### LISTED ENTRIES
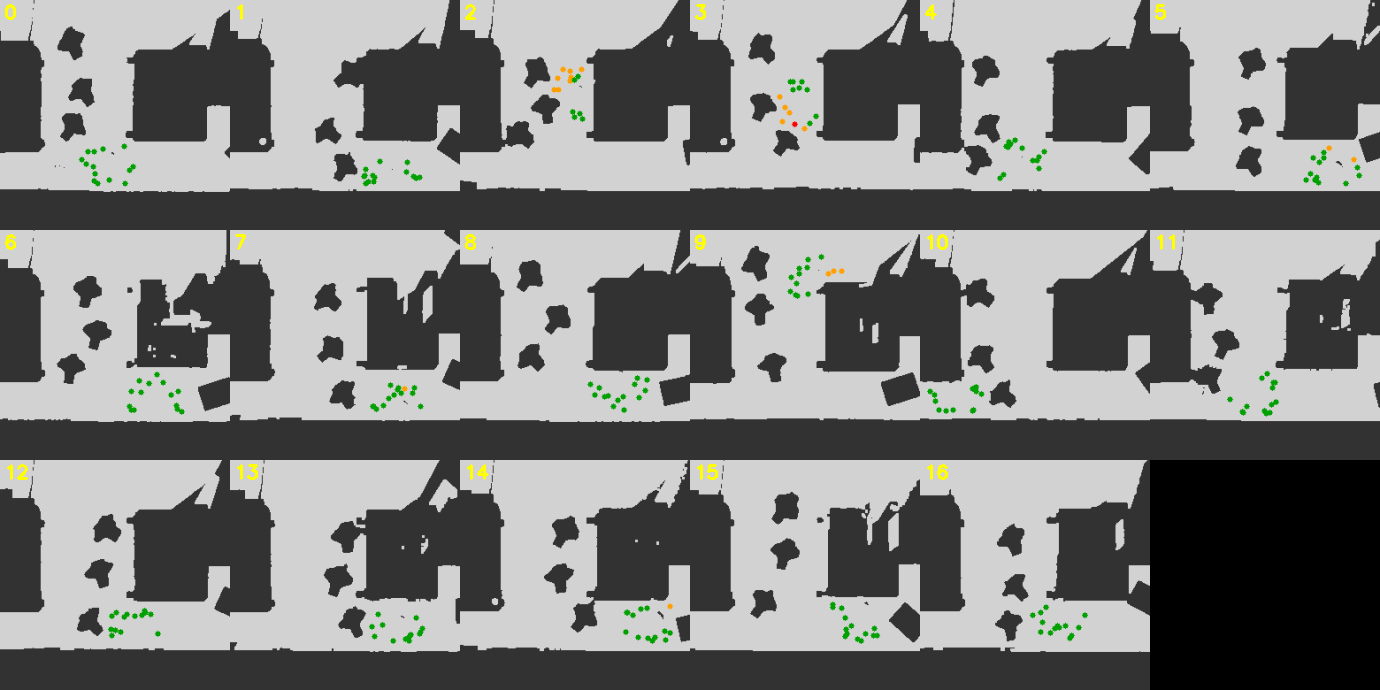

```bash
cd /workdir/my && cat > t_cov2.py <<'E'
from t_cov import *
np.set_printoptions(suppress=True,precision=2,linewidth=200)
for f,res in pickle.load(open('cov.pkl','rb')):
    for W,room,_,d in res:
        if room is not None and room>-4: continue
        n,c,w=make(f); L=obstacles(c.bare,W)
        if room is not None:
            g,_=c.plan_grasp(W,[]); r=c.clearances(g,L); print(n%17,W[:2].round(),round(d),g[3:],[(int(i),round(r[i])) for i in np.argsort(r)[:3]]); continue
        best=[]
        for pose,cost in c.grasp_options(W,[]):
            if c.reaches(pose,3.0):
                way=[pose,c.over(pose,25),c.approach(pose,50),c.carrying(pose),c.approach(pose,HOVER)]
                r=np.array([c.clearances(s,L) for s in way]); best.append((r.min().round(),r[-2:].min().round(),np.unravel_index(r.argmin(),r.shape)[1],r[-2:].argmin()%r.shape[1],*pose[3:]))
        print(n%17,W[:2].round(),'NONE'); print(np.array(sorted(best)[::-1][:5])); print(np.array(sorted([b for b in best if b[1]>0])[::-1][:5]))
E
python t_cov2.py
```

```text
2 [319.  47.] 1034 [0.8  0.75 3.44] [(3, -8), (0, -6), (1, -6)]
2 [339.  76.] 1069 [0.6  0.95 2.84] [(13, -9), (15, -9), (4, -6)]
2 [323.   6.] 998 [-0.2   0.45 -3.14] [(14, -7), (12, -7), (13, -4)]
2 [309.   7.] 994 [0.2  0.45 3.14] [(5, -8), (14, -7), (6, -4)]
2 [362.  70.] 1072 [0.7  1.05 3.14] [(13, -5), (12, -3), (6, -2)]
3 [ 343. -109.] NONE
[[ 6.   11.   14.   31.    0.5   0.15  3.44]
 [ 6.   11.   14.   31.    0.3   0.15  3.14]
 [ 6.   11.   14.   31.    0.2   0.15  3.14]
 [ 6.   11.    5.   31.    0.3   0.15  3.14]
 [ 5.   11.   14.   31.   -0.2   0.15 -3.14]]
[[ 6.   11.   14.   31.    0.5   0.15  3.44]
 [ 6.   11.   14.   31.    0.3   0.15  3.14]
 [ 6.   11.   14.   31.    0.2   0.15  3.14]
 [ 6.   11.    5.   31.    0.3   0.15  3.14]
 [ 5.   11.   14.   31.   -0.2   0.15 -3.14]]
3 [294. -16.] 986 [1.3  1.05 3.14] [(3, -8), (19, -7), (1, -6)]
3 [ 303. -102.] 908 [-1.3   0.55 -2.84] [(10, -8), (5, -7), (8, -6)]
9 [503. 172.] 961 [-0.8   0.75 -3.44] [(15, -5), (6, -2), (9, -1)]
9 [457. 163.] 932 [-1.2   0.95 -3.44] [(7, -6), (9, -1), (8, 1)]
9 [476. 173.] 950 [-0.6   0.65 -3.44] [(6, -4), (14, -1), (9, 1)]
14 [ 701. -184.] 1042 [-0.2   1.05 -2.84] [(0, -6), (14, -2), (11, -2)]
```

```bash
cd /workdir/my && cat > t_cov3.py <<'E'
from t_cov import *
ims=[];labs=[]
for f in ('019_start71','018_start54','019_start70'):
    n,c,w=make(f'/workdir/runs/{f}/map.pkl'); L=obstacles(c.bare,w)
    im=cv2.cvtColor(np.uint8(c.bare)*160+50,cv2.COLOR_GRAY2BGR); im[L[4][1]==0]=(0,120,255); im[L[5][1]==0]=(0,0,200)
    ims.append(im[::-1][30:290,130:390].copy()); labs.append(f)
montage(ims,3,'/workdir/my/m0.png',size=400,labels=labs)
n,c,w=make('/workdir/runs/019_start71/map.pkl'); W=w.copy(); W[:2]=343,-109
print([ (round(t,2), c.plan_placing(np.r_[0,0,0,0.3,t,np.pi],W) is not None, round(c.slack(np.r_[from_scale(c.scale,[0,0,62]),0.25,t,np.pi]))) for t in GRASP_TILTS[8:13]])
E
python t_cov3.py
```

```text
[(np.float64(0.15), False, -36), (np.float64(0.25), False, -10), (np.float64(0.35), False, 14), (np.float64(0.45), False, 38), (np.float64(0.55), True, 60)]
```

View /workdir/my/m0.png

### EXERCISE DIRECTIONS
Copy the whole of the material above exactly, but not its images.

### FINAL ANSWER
```bash
cd /workdir/my && cat > t_cov2.py <<'E'
from t_cov import *
np.set_printoptions(suppress=True,precision=2,linewidth=200)
for f,res in pickle.load(open('cov.pkl','rb')):
    for W,room,_,d in res:
        if room is not None and room>-4: continue
        n,c,w=make(f); L=obstacles(c.bare,W)
        if room is not None:
            g,_=c.plan_grasp(W,[]); r=c.clearances(g,L); print(n%17,W[:2].round(),round(d),g[3:],[(int(i),round(r[i])) for i in np.argsort(r)[:3]]); continue
        best=[]
        for pose,cost in c.grasp_options(W,[]):
            if c.reaches(pose,3.0):
                way=[pose,c.over(pose,25),c.approach(pose,50),c.carrying(pose),c.approach(pose,HOVER)]
                r=np.array([c.clearances(s,L) for s in way]); best.append((r.min().round(),r[-2:].min().round(),np.unravel_index(r.argmin(),r.shape)[1],r[-2:].argmin()%r.shape[1],*pose[3:]))
        print(n%17,W[:2].round(),'NONE'); print(np.array(sorted(best)[::-1][:5])); print(np.array(sorted([b for b in best if b[1]>0])[::-1][:5]))
E
python t_cov2.py
```

```text
2 [319.  47.] 1034 [0.8  0.75 3.44] [(3, -8), (0, -6), (1, -6)]
2 [339.  76.] 1069 [0.6  0.95 2.84] [(13, -9), (15, -9), (4, -6)]
2 [323.   6.] 998 [-0.2   0.45 -3.14] [(14, -7), (12, -7), (13, -4)]
2 [309.   7.] 994 [0.2  0.45 3.14] [(5, -8), (14, -7), (6, -4)]
2 [362.  70.] 1072 [0.7  1.05 3.14] [(13, -5), (12, -3), (6, -2)]
3 [ 343. -109.] NONE
[[ 6.   11.   14.   31.    0.5   0.15  3.44]
 [ 6.   11.   14.   31.    0.3   0.15  3.14]
 [ 6.   11.   14.   31.    0.2   0.15  3.14]
 [ 6.   11.    5.   31.    0.3   0.15  3.14]
 [ 5.   11.   14.   31.   -0.2   0.15 -3.14]]
[[ 6.   11.   14.   31.    0.5   0.15  3.44]
 [ 6.   11.   14.   31.    0.3   0.15  3.14]
 [ 6.   11.   14.   31.    0.2   0.15  3.14]
 [ 6.   11.    5.   31.    0.3   0.15  3.14]
 [ 5.   11.   14.   31.   -0.2   0.15 -3.14]]
3 [294. -16.] 986 [1.3  1.05 3.14] [(3, -8), (19, -7), (1, -6)]
3 [ 303. -102.] 908 [-1.3   0.55 -2.84] [(10, -8), (5, -7), (8, -6)]
9 [503. 172.] 961 [-0.8   0.75 -3.44] [(15, -5), (6, -2), (9, -1)]
9 [457. 163.] 932 [-1.2   0.95 -3.44] [(7, -6), (9, -1), (8, 1)]
9 [476. 173.] 950 [-0.6   0.65 -3.44] [(6, -4), (14, -1), (9, 1)]
14 [ 701. -184.] 1042 [-0.2   1.05 -2.84] [(0, -6), (14, -2), (11, -2)]
```

```bash
cd /workdir/my && cat > t_cov3.py <<'E'
from t_cov import *
ims=[];labs=[]
for f in ('019_start71','018_start54','019_start70'):
    n,c,w=make(f'/workdir/runs/{f}/map.pkl'); L=obstacles(c.bare,w)
    im=cv2.cvtColor(np.uint8(c.bare)*160+50,cv2.COLOR_GRAY2BGR); im[L[4][1]==0]=(0,120,255); im[L[5][1]==0]=(0,0,200)
    ims.append(im[::-1][30:290,130:390].copy()); labs.append(f)
montage(ims,3,'/workdir/my/m0.png',size=400,labels=labs)
n,c,w=make('/workdir/runs/019_start71/map.pkl'); W=w.copy(); W[:2]=343,-109
print([ (round(t,2), c.plan_placing(np.r_[0,0,0,0.3,t,np.pi],W) is not None, round(c.slack(np.r_[from_scale(c.scale,[0,0,62]),0.25,t,np.pi]))) for t in GRASP_TILTS[8:13]])
E
python t_cov3.py
```

```text
[(np.float64(0.15), False, -36), (np.float64(0.25), False, -10), (np.float64(0.35), False, 14), (np.float64(0.45), False, 38), (np.float64(0.55), True, 60)]
```

View /workdir/my/m0.png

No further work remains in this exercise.